Richard, drunk with joy, hugged his wife’s arm as the poor man hugs his bread, as the drowning man clings to his plank; he stopped at every step to look at her, to question the lowest depths of her eyes. “Why do you tremble so? why are your hands and lips cold? My unexpected return may well have startled you, but that is all over now. Isn’t it rather the horror, the shock of this death?”
“Oh! no,” she replied, in a tone of such sincerity that it could not be mistaken.
But he insisted: “Come, you must tell me; I can listen to anything now.”
“He has been dead to me a long while, as you know. No, Richard, it isn’t that.”
“What is it, then? Aren’t you happy to see me? And yet your letters have been so affectionate!”
“I am more affectionate than they, my Richard, and very happy to be with you. Oh! very, very, — I swear.”
Shuddering more and more, she pressed close to him, with a concentration of her whole being, her lips mute, but trembling with a revelation or a question she dared not utter. And Richard formed all sorts of conjectures while talking of the indifferent things which are the first bond between hearts that have long been separated.

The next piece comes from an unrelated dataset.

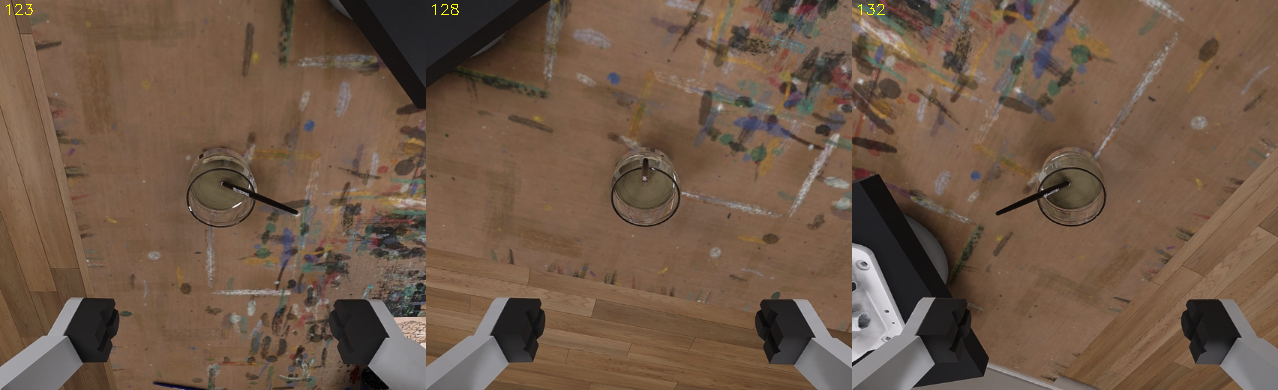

At times his eyes flashed with a stormy light, little in keeping with the commonplace character of their conversation. Sinister suspicions, which he tried in vain to banish, haunted him as well, and ere long he was watching his wife with the horrified, fearful expression with which her eyes sought his.
Delcrous, the magistrate, walking in front with Mme. Fénigan, was delirious with joy on learning that Élise was ready to consent. He fancied himself on the eve of being married, thought about giving away his cats and his parrot, the whole of his bachelor’s family, and consulted Richard’s mother as to his future abode and the choice of witnesses. “Except for the distressing occurrence of this morning, I might have asked my illustrious friend, the Duc d’Alcantara.”
Mme. Fénigan’s contracted eyebrows warned him not to continue.
“You forget, Monsieur, that between Grosbourg and Uzelles there can be nothing in common. God knows that I wish them no ill after the blow that has come upon them, but we have been so unhappy through those people.”
“Forgive my awkwardness, Madame,” said Delcrous, with great earnestness; “it is due to my overflowing happiness.”
The stern eyebrows remained wrinkled. That word, “happiness,” seemed to them untimely, in such close proximity to that other mother across the river, whose son they were bringing home to her on the unwieldy dead-wagon. Luckily, their conversation was interrupted by the announcement that the examining magistrate was wanted at Grosbourg. Alexandre had come in the tilbury to fetch him, and was waiting on the road. Lydie’s emotion increased visibly at that news; and while the magistrate was making his excuses to his hosts, Richard wondered if she were not going to faint in his arms.